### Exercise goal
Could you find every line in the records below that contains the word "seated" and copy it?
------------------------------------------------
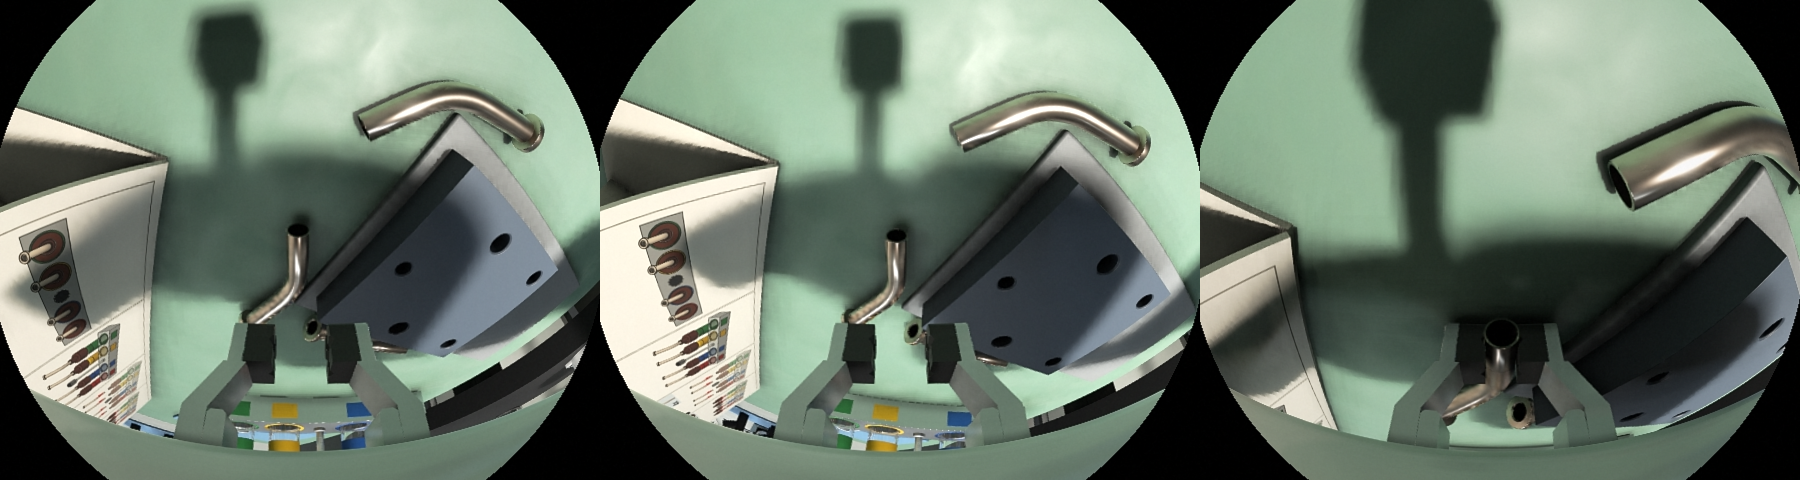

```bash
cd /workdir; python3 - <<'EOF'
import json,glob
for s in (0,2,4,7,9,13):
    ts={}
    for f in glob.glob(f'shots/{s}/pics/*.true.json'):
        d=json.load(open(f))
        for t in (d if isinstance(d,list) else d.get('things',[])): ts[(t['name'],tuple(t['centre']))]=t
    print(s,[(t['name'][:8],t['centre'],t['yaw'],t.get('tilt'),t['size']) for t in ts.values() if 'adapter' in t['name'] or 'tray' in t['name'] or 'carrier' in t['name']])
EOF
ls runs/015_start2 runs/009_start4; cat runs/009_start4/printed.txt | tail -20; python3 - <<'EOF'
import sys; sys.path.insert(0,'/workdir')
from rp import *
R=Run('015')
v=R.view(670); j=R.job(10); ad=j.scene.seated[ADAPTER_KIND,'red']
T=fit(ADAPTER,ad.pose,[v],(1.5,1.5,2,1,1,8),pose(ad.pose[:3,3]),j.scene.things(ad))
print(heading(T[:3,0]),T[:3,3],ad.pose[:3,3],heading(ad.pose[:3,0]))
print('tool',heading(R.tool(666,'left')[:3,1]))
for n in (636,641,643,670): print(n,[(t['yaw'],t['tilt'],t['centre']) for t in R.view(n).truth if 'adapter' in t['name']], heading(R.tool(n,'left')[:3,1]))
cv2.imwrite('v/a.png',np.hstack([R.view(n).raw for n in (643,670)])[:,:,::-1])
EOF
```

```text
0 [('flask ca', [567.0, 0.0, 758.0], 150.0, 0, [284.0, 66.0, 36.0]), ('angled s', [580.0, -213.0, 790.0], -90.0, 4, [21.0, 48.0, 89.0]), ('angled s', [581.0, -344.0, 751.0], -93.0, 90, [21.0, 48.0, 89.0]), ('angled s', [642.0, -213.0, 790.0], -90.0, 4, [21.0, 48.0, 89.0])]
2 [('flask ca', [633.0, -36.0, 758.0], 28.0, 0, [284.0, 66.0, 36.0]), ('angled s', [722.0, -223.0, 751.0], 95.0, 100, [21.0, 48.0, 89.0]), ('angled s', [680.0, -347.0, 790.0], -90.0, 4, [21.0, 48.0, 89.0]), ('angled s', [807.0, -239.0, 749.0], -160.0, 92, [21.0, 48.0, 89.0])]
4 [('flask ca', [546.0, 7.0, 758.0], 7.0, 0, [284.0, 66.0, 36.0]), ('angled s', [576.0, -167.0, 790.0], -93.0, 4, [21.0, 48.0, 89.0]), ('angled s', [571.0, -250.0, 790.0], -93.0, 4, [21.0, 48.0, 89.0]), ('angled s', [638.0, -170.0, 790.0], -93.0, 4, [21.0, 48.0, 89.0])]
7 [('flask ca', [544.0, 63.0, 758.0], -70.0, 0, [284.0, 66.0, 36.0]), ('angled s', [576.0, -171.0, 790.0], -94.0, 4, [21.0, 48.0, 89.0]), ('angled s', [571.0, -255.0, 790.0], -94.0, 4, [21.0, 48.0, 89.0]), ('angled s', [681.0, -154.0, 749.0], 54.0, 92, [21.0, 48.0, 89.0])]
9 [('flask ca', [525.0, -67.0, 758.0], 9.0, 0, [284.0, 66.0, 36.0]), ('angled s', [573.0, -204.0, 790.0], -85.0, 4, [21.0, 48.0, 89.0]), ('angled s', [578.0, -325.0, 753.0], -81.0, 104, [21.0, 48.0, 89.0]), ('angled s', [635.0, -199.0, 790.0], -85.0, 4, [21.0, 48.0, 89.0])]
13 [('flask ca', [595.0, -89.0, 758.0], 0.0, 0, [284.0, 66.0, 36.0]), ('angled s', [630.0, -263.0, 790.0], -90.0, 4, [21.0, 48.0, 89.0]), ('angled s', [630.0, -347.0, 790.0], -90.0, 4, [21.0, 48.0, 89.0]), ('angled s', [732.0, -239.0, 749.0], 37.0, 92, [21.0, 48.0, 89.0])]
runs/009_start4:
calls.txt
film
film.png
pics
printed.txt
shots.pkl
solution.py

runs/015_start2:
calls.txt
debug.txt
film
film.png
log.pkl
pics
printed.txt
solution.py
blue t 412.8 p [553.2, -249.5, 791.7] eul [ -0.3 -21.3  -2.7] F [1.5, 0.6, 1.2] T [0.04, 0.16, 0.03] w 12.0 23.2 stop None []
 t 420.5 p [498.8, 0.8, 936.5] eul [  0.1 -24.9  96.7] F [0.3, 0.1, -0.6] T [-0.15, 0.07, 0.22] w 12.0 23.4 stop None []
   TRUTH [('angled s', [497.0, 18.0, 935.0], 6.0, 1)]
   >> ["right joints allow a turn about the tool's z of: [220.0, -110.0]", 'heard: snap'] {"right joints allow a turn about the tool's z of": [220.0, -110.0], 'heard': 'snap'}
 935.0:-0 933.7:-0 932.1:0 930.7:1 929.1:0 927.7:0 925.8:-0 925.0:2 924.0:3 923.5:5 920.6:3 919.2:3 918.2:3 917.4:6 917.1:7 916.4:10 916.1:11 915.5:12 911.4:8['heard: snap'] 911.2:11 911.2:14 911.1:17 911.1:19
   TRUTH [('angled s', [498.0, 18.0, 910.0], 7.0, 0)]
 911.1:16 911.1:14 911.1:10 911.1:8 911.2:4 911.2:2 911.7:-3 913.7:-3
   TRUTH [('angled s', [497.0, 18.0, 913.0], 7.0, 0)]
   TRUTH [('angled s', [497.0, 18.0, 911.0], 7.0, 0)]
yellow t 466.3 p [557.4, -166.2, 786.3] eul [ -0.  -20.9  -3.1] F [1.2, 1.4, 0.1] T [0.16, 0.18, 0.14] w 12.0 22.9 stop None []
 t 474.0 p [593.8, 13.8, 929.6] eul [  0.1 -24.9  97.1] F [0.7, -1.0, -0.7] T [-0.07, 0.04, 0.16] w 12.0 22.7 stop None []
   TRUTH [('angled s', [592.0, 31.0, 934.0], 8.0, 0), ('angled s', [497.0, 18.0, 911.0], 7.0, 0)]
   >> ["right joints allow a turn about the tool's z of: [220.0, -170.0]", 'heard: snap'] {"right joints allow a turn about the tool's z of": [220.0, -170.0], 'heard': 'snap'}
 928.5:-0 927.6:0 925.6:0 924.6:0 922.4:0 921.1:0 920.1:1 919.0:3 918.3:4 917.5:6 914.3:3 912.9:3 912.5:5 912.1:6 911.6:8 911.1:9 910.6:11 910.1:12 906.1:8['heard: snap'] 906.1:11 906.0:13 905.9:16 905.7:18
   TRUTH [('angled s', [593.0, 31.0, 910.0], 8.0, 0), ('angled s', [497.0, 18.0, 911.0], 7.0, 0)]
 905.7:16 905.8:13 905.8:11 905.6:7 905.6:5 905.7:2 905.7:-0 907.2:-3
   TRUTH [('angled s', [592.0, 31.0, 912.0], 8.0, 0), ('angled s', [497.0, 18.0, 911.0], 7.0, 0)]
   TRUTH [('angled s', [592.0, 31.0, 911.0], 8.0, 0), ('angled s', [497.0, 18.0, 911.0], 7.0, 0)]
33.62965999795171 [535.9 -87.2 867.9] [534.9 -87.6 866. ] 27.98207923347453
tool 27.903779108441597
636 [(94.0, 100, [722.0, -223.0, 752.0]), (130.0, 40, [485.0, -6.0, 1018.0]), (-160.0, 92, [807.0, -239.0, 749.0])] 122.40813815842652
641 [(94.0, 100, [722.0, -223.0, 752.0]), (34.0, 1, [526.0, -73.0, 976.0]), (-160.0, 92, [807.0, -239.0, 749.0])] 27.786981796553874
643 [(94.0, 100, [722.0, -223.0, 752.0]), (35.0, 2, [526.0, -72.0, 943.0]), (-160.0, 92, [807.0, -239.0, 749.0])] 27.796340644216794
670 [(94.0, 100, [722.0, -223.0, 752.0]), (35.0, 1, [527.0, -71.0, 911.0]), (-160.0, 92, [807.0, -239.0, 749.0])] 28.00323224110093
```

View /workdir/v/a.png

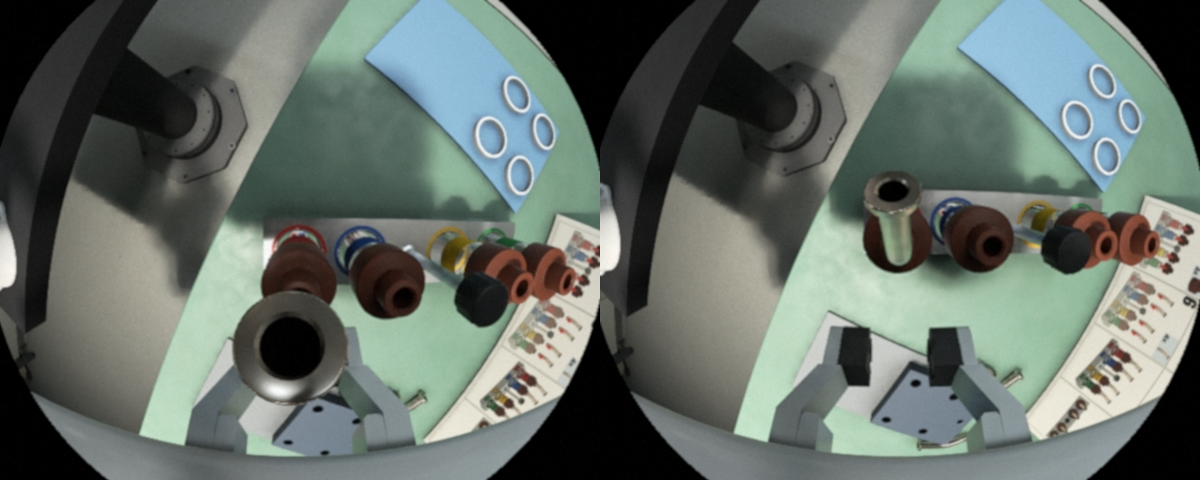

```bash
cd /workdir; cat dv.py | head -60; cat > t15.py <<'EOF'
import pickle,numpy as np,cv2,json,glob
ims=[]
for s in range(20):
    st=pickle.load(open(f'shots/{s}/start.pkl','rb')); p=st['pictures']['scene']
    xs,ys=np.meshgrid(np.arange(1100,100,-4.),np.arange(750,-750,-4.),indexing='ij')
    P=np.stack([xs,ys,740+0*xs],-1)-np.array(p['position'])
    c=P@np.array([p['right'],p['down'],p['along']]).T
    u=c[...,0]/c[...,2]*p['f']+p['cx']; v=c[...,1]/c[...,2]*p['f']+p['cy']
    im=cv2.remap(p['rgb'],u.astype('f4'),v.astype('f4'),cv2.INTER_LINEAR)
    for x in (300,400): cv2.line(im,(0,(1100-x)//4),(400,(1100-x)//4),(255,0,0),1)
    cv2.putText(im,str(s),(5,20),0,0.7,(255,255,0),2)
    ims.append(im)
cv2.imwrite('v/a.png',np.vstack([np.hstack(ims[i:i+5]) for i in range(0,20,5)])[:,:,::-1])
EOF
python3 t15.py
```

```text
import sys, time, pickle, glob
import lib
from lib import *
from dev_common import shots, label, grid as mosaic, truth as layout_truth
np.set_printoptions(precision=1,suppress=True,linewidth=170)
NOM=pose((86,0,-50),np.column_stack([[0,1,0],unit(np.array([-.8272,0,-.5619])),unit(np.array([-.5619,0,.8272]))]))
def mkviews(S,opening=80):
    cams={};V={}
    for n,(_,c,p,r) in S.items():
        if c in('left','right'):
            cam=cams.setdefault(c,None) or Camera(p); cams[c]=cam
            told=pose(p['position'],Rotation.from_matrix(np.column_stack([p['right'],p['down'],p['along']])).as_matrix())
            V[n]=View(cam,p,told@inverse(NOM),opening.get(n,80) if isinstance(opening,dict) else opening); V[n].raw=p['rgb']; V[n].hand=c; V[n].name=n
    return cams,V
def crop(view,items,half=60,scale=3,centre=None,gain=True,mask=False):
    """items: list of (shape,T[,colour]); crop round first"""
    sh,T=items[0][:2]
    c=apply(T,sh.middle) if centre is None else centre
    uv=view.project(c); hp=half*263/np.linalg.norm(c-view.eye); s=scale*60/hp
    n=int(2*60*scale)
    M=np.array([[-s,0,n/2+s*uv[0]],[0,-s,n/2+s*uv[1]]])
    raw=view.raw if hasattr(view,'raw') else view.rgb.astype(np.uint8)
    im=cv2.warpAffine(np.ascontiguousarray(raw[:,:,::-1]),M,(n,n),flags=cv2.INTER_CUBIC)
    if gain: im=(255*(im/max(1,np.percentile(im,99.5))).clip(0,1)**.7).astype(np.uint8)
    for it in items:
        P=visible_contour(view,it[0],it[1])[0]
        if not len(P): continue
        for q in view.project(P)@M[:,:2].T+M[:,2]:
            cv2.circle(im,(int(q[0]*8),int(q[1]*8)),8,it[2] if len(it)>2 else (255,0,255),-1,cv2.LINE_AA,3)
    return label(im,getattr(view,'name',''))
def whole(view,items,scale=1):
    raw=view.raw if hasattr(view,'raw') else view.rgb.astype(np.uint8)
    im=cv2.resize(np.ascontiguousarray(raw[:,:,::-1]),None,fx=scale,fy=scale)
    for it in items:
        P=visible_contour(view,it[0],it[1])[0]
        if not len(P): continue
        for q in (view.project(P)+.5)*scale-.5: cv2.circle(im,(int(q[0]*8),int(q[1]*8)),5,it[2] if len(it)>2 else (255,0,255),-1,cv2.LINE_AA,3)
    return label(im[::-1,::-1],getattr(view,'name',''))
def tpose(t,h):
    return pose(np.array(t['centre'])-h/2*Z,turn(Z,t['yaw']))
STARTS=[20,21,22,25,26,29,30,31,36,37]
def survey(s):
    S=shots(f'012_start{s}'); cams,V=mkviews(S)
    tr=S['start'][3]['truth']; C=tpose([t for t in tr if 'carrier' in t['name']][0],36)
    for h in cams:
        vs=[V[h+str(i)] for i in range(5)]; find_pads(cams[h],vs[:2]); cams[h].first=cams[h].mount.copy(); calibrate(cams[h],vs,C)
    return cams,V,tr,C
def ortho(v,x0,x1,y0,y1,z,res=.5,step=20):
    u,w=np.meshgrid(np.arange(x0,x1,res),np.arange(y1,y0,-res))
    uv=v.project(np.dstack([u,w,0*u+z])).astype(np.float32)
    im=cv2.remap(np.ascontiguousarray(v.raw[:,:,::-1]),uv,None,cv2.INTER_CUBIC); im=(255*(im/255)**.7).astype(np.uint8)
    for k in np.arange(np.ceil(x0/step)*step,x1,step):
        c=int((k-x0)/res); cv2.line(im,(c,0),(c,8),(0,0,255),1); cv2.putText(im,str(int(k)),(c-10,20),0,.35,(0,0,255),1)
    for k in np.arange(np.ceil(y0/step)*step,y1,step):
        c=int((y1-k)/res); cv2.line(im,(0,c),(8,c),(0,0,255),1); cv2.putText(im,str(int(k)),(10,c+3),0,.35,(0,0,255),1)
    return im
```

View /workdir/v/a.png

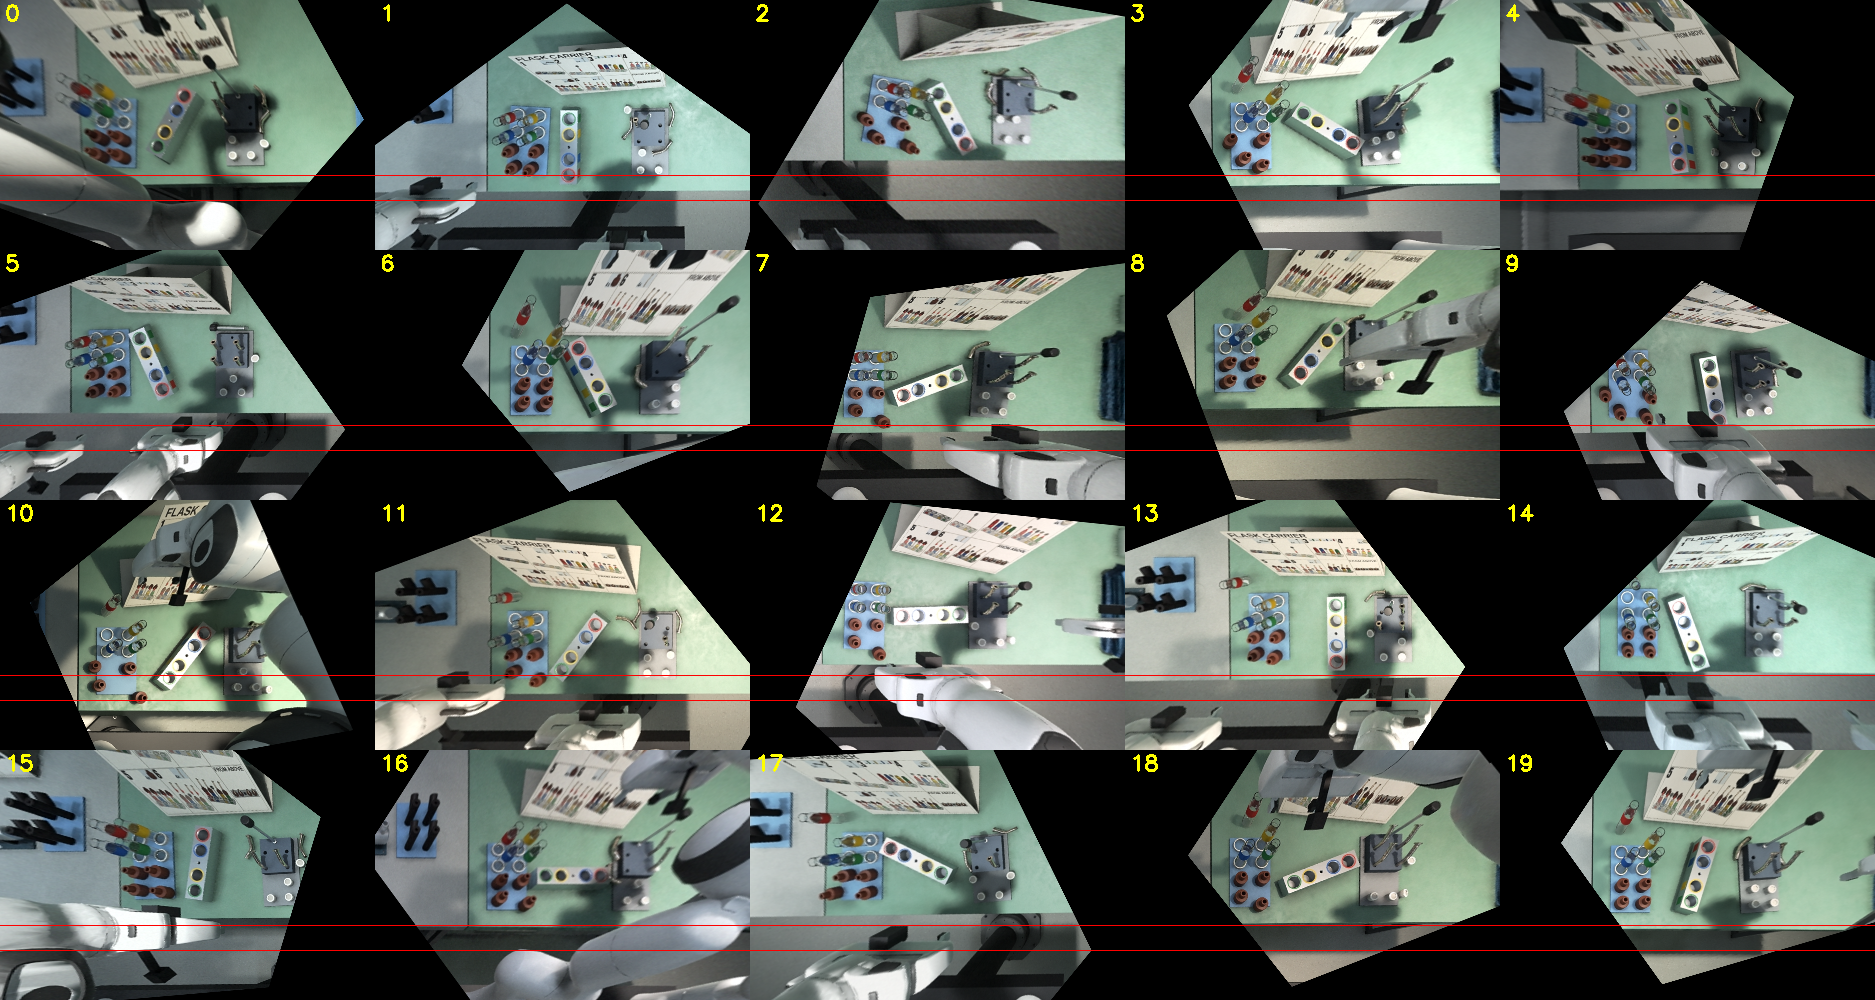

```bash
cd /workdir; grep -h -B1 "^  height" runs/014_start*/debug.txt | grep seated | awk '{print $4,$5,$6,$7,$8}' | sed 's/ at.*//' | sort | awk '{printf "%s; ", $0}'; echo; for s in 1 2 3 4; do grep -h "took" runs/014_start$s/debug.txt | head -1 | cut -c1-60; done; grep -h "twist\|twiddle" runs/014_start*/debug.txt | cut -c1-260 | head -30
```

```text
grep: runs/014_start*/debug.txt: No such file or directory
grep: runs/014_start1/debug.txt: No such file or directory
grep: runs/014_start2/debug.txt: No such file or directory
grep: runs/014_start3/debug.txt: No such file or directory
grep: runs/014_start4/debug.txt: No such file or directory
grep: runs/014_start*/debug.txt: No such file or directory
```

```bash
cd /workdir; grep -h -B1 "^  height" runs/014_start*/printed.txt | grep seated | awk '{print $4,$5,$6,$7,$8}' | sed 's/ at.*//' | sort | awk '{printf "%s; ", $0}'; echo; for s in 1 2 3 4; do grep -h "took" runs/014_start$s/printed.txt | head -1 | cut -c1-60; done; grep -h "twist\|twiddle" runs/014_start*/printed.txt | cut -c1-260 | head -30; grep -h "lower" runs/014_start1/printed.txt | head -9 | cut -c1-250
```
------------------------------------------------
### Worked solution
v=R.view(670); j=R.job(10); ad=j.scene.seated[ADAPTER_KIND,'red']
cd /workdir; grep -h -B1 "^  height" runs/014_start*/debug.txt | grep seated | awk '{print $4,$5,$6,$7,$8}' | sed 's/ at.*//' | sort | awk '{printf "%s; ", $0}'; echo; for s in 1 2 3 4; do grep -h "took" runs/014_start$s/debug.txt | head -1 | cut -c1-60; done; grep -h "twist\|twiddle" runs/014_start*/debug.txt | cut -c1-260 | head -30
cd /workdir; grep -h -B1 "^  height" runs/014_start*/printed.txt | grep seated | awk '{print $4,$5,$6,$7,$8}' | sed 's/ at.*//' | sort | awk '{printf "%s; ", $0}'; echo; for s in 1 2 3 4; do grep -h "took" runs/014_start$s/printed.txt | head -1 | cut -c1-60; done; grep -h "twist\|twiddle" runs/014_start*/printed.txt | cut -c1-260 | head -30; grep -h "lower" runs/014_start1/printed.txt | head -9 | cut -c1-250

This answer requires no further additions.